Saturday, May 23, 2009

What Ever Happened to the White Hats?

Going through the Guardian movie reviews I noted a certain ambivalence in the subjects. Most seem dark and depressed, even the children's movies like Prince Caspian had a lot of death. Now Terry Gilliam has a movie out starring a dead guy and his three substitutes. Wow. Should have started with Johnny Depp, he never dies. But there aren't any heroes like we had when the Lone Ranger was about. Some time around Batman, the movie, the world got a little darker. Might have been when the US of A started bombing villages to save Democracy. Or maybe it was when they killed Jack Kennedy. Dirty Harry never wore a white hat, although Clint did on occasion. My Dad wore a White hat, a Stetson, which is currently sitting on my armoire in the bedroom. I tried it on but it felt huge and tall and tight. Guess I'm no hero. Maybe I should use the hat to check on that aspect of suitors for Jess's hand in marriage. Try on the hat and see how it fits. Jess could probably fit the hat but she wouldn't try it on because it wouldn't suit her style.

Can a black man in a white hat be a hero in a bigotted country? Somehow I think not. Between the tap dancing and singing our President doesn't have time to do right. So we continue to drop bombs on children and call them collaterol damage, a term I have not heard from the White House since the Viet Nam genocide. Makes you wonder.
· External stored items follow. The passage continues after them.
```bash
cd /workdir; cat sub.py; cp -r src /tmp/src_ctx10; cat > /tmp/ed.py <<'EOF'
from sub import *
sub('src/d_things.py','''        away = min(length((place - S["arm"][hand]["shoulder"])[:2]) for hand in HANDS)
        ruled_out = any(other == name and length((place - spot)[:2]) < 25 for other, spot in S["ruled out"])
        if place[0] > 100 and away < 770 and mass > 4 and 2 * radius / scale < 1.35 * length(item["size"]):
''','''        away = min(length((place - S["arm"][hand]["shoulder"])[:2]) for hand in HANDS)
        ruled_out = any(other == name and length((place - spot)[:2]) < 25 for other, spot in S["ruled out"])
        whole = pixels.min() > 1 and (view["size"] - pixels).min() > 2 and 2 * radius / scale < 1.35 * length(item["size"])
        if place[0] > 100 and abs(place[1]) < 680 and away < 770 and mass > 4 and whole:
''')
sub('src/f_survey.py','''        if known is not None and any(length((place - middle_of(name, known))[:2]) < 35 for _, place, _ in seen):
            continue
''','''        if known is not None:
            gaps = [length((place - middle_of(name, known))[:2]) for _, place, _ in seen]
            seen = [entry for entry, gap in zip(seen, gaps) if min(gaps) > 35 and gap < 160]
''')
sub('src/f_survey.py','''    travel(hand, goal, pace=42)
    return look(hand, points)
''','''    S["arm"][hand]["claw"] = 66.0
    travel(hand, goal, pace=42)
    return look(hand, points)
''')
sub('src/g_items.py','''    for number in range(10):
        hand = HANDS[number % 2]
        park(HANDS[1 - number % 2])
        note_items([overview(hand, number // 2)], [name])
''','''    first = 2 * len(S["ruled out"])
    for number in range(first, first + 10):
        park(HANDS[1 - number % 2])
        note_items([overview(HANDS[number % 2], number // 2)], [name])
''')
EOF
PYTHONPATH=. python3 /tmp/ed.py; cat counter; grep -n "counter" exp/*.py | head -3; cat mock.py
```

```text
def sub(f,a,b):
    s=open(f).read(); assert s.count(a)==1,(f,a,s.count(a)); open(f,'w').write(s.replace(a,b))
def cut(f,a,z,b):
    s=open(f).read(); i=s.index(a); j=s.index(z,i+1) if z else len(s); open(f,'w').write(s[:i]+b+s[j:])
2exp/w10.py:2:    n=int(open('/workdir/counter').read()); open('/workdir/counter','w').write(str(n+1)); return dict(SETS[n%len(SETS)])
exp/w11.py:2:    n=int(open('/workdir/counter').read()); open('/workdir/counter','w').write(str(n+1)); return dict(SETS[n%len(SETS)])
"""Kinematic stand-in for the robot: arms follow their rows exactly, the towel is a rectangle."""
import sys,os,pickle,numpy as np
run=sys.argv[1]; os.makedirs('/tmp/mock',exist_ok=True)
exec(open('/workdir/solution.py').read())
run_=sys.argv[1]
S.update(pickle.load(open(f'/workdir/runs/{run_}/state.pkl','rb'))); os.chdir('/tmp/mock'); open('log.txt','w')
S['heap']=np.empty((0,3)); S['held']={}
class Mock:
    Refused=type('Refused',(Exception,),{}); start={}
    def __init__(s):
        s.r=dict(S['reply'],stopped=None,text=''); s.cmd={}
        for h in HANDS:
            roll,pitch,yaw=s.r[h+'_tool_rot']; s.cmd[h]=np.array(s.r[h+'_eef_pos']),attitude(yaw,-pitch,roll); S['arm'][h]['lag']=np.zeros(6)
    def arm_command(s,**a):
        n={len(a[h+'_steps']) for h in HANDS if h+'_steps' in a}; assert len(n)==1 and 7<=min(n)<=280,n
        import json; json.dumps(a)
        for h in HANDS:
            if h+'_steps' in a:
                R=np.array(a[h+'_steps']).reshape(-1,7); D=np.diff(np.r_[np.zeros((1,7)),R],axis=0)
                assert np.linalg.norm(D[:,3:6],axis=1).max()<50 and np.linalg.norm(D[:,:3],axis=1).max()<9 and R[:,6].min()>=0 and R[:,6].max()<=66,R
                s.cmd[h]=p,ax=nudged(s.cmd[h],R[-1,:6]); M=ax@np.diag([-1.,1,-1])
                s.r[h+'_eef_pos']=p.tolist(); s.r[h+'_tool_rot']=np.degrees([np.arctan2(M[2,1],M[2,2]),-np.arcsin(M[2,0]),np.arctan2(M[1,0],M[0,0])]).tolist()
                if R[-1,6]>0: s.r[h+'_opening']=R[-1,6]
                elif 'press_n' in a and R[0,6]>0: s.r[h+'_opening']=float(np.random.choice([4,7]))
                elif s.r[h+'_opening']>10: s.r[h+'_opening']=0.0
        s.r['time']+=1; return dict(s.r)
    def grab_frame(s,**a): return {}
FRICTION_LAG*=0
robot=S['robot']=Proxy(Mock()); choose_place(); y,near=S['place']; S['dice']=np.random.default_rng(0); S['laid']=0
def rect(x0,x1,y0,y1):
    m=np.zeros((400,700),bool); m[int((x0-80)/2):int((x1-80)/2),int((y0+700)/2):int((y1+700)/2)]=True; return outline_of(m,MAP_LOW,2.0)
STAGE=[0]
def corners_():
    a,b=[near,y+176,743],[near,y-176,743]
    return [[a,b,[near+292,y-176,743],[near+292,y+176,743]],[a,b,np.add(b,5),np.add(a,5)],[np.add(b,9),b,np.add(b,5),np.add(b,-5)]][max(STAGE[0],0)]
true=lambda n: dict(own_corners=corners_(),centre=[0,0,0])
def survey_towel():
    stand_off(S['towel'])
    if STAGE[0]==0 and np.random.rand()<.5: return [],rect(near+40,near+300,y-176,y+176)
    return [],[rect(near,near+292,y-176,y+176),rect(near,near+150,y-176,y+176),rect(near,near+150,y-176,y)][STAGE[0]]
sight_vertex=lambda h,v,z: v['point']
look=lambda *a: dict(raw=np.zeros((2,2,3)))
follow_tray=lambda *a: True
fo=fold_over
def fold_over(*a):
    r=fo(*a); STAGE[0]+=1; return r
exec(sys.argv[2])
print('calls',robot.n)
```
On the one hand we have the previous crowd of heroes still, but they are old, aged, tired and discouraged. Not that term. Cronkite still writes and speaks out for democracy for America, but the media will not cover anybody who acts like things are not well in America, the best of the best bar none, except immigrants. I would lke a political party in which the Jimmy Carters and Walter Cronkites spoke to the values we were taught about as kids in school. Those values which have been shelved for many years but still sound pretty good. You know, the kind wherein kids in high school are eager to join Peace Corps for a couple years before college rather than look for a snazzy college to get a good wage degree from. Nobody wants to be a hero if they have to live in squallor and drink heavily or eat messy hot dogs for lunch.  But the subtlety of this is so fine and clever. Note that since the early days of film the "bad guy" had wealth and a great home and a great looking bimbette. The hero lived in a house with a broken stair, cracked coffee cups and no girl friend at all unless you count the great gal he never kisses. Now we have guys who live in garbage cans as heroes. Not much to impress the children, eh? Small wonder they grow up wanting to be Wall Street speculators.

We can't just start making phony films showing rich powerful good guys because A) it's too soon and B) power and riches corrupt goodness, note the Pope. Batman is a fantasy, remember, who rarely gets laid. So somehow we need to show that even though you don't get rich, you can be happy with yourself and your kids won't think you're a loser if you fight the "Good Fight". You might even get laid. Robin Hood was a good guy who even started out rich but gave it up to fight the Bad Guy.

In India, in the good old days, maybe not so much nowadays, you would live hard until middle age and then, even if rich and powerful, you gave it all up and went to meditate by a stream clothed in a wrap and owning only a beggers bowl. You looked for peace and understanding, not wealth and power. That's India though and we think of them as "seriously messed up with funny accents". But it would be nice if somebody like Gates gave ALL ther money away in order to meditate on Life. It would be even better if the ex-Presidents all went from the White House to work in a soup kitchen. Until then I guess we'll have to make do with ancient mythology as a guide to ethical behavior and the value of a simple life.